Still, most experts expressed skepticism that the hearings will provoke any fundamental reforms in campaign financing. And many, including Robert Litan of Washington’s independent Brookings Institution, point out that, despite the magnitude of the S&L scandal, it has been slow to affect the political landscape, even during this month’s congressional elections. “There’s still an enormous amount of latent anger among the voting public,” Litan said. “But the responsibility for the crisis is so diffuse, it’s hard to pin it on anybody.”
But according to testimony at House subcommittee hearings earlier last week, government officials may have made a concerted effort to cover up the extent of the savings and loan failures before the 1988 presidential election. A 1988 review of the chief thrift regulatory body for five southwestern states showed that officials knew that some savings and loan associations were deliberately concealing losses with the approval of local examiners. But they failed to sound an alert because some members of regional regulatory boards also sat on the questionable thrift boards.
In April, 1988, then-Treasury Secretary James Baker, soon to become the chairman of George Bush’s presidential election campaign (and now secretary of state), testified before a congressional subcommittee that the S&L bailouts required only $11.6 billion to “handle the problems of the industry over the next three years.” But seven months later, only 22 days after Bush’s electoral victory, Chief Thrift Regulator William Seidman revealed that closing down the 100 most troubled S&Ls alone would cost taxpayers nearly $35 billion. And one Colorado regulator has testified that in the summer of 1988, he received a phone call from someone in the White House, whose name he claimed he could not remember, asking him to delay seizing Neil Bush’s faltering Silverado until after the November election.

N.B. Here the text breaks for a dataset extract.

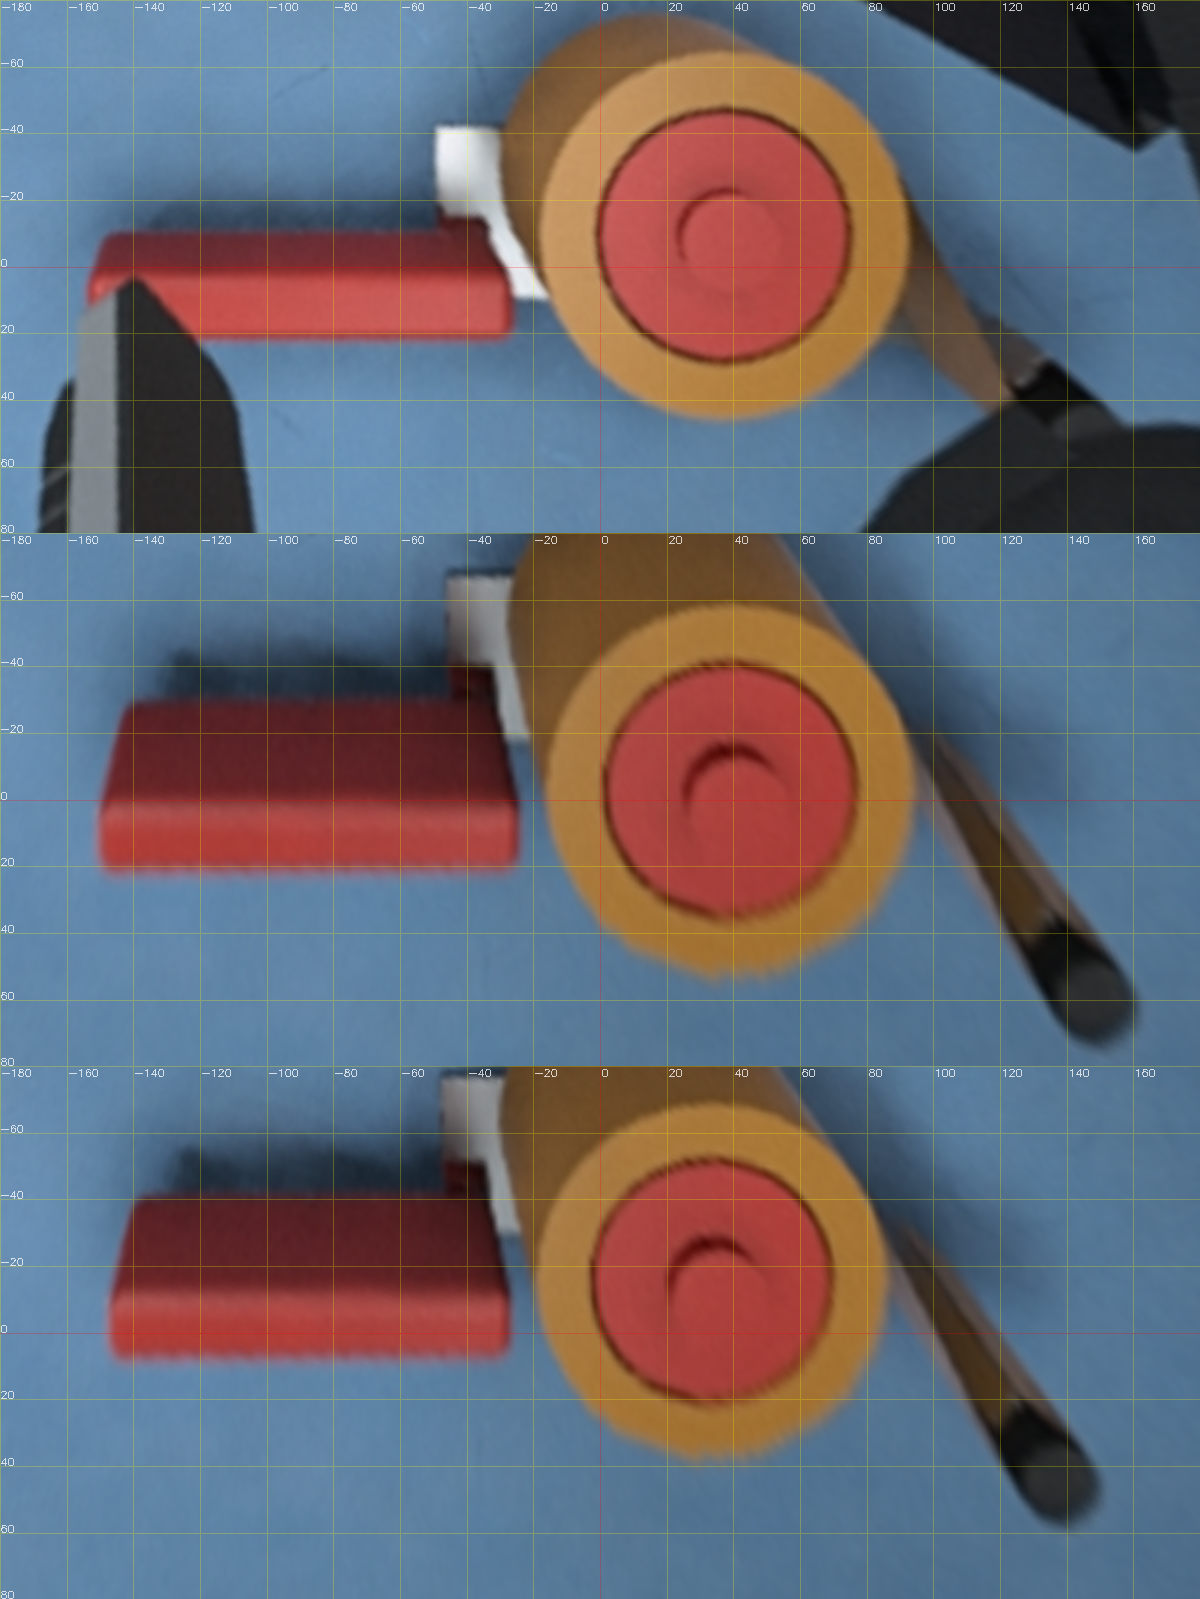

But some economists argue that the S&L crisis in fact involved a far more damaging brand of coverup. In the current ethics committee hearings, charged Paul Craig Roberts of Washington’s Center for Strategic and International Studies, both Congress and the Bush administration are engaging in “scapegoating.” Added Roberts: “The crisis is not the fault of the Keating Five. These senators are being sacrificed by their colleagues in order to deflect the public’s attention from the real cause of the crisis—incompetent government policy.” In fact, most worrisome of all is Litan’s contention that the same policies now threaten U.S. banks, 200 of which failed last year, raising the spectre of a potential economic catastrophe that could overshadow any public concerns over the Keating Five’s campaign finances.